It is a dynamic error if its argument is not a sequence.

len(()) == 0
len({}) == 0
len([]) == 0
len([1]) == 1
len([1,2]) == 2
len({'16': 10}) == 1
len(True)    # error: not supported

max()

def max()

max: returns the maximum of a sequence.

max(x) returns the greatest element in the iterable sequence x.

It is an error if any element does not support ordered comparison, or if the sequence is empty.

The optional named parameter key specifies a function to be applied to each element prior to comparison.

max([3, 1, 4, 1, 5, 9])               == 9
max("two", "three", "four")           == "two"    # the lexicographically greatest
max("two", "three", "four", key=len)  == "three"  # the longest

Args

  • key:

min()

def min()

min: returns the minimum of a sequence.

min(x) returns the least element in the iterable sequence x.

It is an error if any element does not support ordered comparison, or if the sequence is empty.

min([3, 1, 4, 1, 5, 9])                 == 1
min("two", "three", "four")             == "four"  # the lexicographically least
min("two", "three", "four", key=len)    == "two"   # the shortest

Args

  • key:

ord()

def ord() -> int

ord: returns the codepoint of a character

ord(s) returns the integer value of the sole Unicode code point encoded by the string s.

If s does not encode exactly one Unicode code point, ord fails.
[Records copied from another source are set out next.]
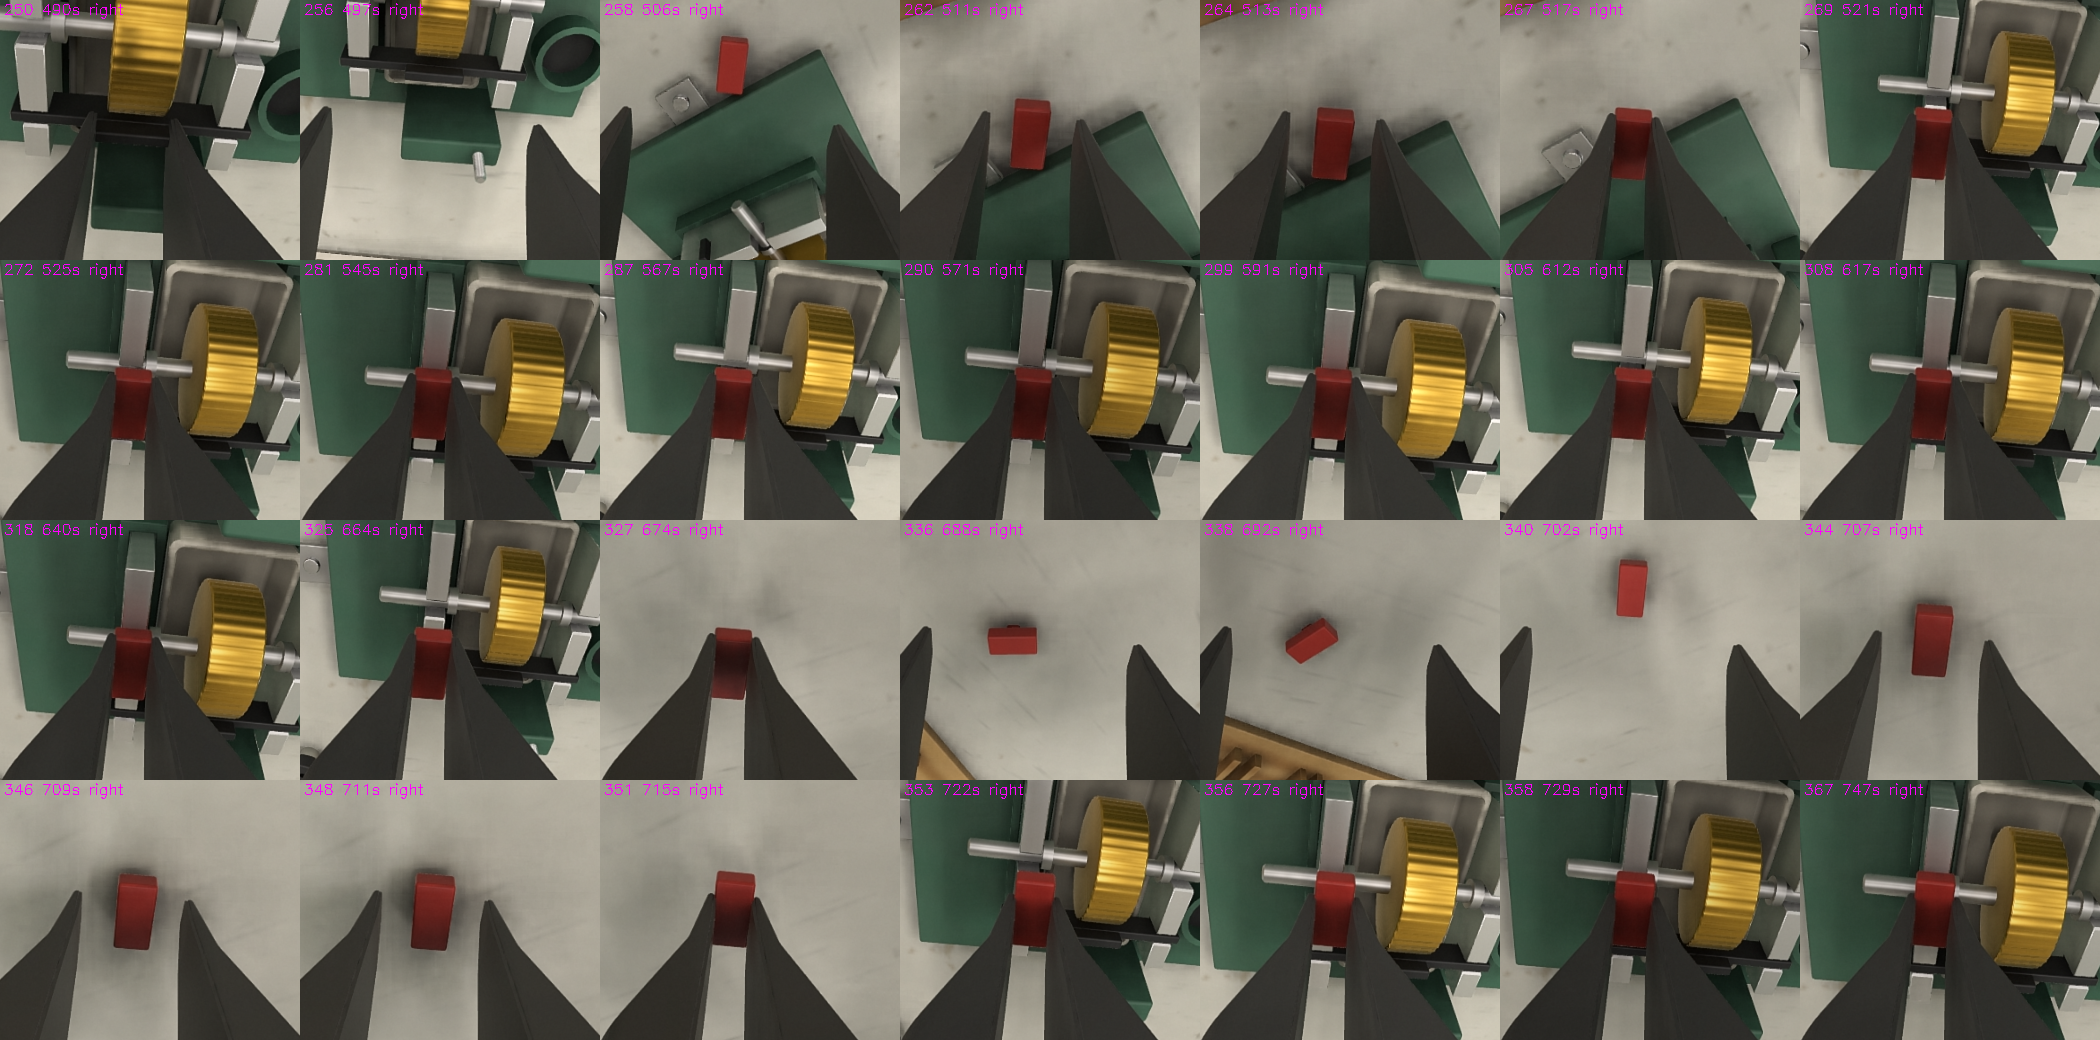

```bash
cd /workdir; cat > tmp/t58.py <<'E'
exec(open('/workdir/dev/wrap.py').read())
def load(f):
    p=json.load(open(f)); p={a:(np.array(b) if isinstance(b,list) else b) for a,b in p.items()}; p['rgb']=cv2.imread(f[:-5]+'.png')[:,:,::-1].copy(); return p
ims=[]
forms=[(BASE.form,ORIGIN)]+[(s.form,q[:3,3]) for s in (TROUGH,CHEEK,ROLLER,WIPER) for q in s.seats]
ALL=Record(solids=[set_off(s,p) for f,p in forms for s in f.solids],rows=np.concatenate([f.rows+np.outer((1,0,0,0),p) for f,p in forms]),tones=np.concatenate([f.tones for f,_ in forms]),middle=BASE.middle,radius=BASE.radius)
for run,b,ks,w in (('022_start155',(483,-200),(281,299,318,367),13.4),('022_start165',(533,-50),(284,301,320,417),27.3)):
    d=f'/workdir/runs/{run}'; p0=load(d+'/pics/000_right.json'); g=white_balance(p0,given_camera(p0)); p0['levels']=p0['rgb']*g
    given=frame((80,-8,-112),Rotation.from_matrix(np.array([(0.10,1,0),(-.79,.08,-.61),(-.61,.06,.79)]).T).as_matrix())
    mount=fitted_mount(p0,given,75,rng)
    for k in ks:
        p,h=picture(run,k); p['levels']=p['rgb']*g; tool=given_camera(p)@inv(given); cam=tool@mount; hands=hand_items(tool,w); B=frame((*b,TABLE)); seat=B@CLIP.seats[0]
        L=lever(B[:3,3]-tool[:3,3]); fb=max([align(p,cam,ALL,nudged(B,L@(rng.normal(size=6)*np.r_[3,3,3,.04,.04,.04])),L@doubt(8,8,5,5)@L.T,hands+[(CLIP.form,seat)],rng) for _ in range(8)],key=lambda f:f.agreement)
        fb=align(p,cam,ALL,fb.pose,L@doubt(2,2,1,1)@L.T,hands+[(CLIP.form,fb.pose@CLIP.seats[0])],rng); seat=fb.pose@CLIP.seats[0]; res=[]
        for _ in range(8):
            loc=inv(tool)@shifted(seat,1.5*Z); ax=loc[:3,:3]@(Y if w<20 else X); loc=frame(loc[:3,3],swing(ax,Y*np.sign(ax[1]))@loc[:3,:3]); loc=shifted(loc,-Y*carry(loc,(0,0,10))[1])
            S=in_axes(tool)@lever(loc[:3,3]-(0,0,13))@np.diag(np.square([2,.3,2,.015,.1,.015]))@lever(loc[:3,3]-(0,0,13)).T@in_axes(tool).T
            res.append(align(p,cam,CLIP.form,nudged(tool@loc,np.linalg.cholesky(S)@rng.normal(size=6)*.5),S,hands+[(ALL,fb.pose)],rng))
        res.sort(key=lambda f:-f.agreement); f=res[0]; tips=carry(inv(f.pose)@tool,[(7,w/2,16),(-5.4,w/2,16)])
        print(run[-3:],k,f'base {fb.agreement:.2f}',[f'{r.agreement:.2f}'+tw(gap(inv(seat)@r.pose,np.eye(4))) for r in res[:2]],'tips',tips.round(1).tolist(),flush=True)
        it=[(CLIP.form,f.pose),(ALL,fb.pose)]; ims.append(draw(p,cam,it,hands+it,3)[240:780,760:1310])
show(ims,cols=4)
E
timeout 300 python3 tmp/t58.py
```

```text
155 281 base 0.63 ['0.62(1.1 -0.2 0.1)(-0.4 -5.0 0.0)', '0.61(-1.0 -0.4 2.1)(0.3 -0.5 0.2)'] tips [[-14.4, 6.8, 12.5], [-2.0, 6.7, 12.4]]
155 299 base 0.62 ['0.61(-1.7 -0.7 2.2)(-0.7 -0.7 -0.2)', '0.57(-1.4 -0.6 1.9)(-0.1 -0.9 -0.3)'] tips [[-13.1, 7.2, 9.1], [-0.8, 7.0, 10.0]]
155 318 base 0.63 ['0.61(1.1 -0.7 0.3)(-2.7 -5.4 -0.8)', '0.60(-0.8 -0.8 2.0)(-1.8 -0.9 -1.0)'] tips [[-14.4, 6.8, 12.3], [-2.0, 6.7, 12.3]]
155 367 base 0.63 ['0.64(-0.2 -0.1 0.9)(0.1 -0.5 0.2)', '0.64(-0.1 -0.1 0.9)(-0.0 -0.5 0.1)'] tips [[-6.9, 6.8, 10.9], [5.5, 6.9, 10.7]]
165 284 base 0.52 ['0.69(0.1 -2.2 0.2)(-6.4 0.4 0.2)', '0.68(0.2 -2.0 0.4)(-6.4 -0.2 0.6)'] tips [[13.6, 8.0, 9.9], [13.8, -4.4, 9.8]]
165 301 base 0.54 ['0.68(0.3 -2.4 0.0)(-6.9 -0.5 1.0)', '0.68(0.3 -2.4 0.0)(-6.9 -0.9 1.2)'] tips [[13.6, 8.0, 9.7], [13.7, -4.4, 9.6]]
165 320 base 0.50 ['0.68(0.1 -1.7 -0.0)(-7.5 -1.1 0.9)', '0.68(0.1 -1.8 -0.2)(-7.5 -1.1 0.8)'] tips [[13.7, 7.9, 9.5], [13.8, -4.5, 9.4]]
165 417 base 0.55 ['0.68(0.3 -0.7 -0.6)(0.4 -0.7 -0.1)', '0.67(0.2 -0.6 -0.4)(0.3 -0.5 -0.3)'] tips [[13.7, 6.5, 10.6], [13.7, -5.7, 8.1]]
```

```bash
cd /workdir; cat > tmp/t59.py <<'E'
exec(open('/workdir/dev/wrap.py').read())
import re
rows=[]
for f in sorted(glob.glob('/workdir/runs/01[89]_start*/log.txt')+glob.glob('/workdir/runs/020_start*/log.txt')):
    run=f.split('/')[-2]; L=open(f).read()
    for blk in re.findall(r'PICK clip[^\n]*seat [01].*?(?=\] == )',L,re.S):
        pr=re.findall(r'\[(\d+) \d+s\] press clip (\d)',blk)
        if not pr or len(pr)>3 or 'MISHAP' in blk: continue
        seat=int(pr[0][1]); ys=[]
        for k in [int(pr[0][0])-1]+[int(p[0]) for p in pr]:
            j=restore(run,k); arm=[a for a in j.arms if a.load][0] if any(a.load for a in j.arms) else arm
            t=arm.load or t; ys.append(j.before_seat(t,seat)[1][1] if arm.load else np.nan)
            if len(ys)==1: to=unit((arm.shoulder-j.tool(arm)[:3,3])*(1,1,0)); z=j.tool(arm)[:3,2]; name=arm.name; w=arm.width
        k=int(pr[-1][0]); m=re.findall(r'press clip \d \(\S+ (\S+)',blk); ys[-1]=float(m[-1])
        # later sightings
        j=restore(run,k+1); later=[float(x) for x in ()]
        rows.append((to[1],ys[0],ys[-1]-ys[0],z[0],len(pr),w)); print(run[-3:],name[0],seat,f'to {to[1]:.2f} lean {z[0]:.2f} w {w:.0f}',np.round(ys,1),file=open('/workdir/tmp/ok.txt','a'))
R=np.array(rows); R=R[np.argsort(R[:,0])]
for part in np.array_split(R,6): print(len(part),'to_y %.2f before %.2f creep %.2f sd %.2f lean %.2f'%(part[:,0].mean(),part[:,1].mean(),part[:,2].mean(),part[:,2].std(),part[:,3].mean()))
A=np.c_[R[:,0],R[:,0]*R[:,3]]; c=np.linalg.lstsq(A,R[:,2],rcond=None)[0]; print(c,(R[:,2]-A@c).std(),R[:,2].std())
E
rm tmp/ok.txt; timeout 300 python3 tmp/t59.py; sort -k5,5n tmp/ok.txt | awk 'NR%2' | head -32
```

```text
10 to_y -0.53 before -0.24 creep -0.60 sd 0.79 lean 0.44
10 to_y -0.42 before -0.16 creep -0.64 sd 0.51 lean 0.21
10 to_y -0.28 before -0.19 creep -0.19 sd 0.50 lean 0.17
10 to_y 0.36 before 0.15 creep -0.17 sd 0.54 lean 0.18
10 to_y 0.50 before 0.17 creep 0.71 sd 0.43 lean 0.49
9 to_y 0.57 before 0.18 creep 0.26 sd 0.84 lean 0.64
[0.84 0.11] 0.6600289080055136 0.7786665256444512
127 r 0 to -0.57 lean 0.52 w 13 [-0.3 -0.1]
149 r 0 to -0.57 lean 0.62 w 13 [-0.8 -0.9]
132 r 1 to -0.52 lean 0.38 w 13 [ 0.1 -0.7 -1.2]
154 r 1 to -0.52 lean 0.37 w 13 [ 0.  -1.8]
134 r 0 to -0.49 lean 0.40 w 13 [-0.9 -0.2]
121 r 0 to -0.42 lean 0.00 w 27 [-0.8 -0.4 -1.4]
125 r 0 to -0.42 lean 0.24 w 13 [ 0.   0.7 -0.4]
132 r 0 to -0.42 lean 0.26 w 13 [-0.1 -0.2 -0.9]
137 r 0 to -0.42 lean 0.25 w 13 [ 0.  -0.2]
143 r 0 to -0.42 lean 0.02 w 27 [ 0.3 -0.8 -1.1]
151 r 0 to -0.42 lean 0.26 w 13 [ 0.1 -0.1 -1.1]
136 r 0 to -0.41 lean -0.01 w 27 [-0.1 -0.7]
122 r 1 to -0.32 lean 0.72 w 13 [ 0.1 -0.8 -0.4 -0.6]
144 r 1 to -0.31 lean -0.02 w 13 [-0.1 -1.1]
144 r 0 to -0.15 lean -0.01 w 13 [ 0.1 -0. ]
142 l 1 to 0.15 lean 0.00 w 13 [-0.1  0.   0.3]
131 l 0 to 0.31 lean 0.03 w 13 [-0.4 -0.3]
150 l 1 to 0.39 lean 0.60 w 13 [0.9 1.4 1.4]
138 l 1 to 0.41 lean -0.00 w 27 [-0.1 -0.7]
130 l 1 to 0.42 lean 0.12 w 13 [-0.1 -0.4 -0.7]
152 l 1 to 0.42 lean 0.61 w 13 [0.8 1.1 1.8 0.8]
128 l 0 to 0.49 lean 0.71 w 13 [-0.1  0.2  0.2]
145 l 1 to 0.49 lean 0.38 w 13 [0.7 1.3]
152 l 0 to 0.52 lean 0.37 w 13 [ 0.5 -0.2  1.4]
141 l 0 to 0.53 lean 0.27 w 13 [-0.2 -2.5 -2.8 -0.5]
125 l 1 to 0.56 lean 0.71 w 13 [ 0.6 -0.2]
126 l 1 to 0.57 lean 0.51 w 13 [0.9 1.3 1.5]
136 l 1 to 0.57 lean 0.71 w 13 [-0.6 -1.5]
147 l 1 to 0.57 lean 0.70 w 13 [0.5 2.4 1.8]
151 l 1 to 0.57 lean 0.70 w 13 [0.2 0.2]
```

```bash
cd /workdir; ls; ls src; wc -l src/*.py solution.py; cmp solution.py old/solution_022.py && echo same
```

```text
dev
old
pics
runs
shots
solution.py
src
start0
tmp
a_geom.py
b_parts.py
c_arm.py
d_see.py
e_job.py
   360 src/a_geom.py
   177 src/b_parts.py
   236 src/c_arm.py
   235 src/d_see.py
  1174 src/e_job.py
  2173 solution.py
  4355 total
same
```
Each invalid code within the string is treated as if it encodes the Unicode replacement character, U+FFFD.

Example:

ord("A")                                == 65
ord("Й")                                == 1049
ord("😿")                               == 0x1F63F

print()

def print(content) -> NoneType

Args

  • content: string:

process

exec()

def exec(exec)

Executes a process and captures its output and status.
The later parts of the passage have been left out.